Stand Up to Detect the Curve of the Earth

Mick West

Administrator
Staff member
Hmm, actually yes, it is Catalina. I was thinking of the Malibu Beach Inn example. I put them together in the refraction simulator.

It's not really a good example, as some of it is from the motion of the ocean.
Metabunk 2020-08-17 15-37-10.jpg
 

ThePlaneTruth

New Member
I was in the debate where the dual panel image was used to prove curvature. Mick, are you the source for the video? I believe the coordinates are incorrect bc I CANNOT find them as I hunt the pacific coast. The closest I can get is in the eastern side of San Clemente.

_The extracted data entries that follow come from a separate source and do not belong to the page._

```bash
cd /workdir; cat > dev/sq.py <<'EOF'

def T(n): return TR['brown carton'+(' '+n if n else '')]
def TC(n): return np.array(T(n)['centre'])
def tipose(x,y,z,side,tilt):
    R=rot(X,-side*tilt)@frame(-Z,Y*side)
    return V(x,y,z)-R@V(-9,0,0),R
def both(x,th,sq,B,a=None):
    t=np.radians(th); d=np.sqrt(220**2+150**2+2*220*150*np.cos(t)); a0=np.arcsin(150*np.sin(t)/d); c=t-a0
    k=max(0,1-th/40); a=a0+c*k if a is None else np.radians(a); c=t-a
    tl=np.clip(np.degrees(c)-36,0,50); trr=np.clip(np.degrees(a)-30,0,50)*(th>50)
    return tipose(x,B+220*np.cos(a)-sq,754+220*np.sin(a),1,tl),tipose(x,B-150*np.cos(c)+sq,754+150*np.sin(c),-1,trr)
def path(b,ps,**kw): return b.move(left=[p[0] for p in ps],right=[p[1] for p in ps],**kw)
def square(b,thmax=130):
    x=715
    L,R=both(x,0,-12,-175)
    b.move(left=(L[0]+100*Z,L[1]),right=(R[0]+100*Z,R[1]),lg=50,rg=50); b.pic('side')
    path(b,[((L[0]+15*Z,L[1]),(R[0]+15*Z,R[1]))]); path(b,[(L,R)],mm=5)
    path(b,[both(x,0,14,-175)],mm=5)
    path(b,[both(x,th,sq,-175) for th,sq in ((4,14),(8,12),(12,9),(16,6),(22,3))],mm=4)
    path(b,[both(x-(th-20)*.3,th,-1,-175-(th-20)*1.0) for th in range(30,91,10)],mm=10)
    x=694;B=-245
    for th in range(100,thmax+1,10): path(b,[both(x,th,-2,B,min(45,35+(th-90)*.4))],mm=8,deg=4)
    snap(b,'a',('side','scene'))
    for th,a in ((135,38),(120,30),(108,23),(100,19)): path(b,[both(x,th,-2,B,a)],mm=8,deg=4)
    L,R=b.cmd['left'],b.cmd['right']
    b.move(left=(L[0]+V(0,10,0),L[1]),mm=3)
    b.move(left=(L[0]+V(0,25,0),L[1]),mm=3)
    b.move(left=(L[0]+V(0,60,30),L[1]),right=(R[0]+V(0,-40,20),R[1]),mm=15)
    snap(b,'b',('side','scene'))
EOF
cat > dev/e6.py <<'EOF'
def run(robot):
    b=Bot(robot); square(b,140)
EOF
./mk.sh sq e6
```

I believe it is irresponsible to post this image without adequate information. Which island is in front of you there?
Please update your location and how you changed your location in 7 secs to take the next shot.
Please include the focal length data
Please give us the swell data for that day if still available.
Do you have any video of this day?
Please watch my follow up video to the debate where I address "your" photo.
Infamous Slide #22
 

Mick West

Administrator
Staff member
Which island is in front of you there?
Please update your location and how you changed your location in 7 secs to take the next shot.
Please include the focal length data
Please give us the swell data for that day if still available.
Do you have any video of this day?
Catalina
I walked a bit, hardly moved. About 20 feet as I remember. But the GPS in the camera might be off.
Probably fully zoom on P900
Swell data, I don't know.
Yes I have video. Attached. It' my photos and video. The video shows me standing up. Handheld, unfortunately.
HOWEVER, I don't really think now this is a good example. Largely because of the potential for swell. A far better example is Catalina, viewed from the beach, then the pier, then the cliff. It's like 100 times better.
20170313-094520-f0g0s.jpg
 

Attachments

  • DSCN3196.mp4
    3.2 MB

Bobby Shafto

New Member
I was in the debate where the dual panel image was used to prove curvature. Mick, are you the source for the video? I believe the coordinates are incorrect bc I CANNOT find them as I hunt the pacific coast. The closest I can get is in the eastern side of San Clemente.
I plotted the coordinates Mick gave to Santa Monica beach just south of the pier.
The island in the background is south end of San Catalina Island in the direction of Blackjack peak.

Travis,
I listened to your debate with Catz. I commented on one of Heath's videos that I would like to talk about these images in one of his [Heath's] live streams, if he's willing to host. He said sure. Hope we get the chance to explore a no-curvature analysis of slide #22. I may understand your theory better than any other globeling, but there are things I can't square.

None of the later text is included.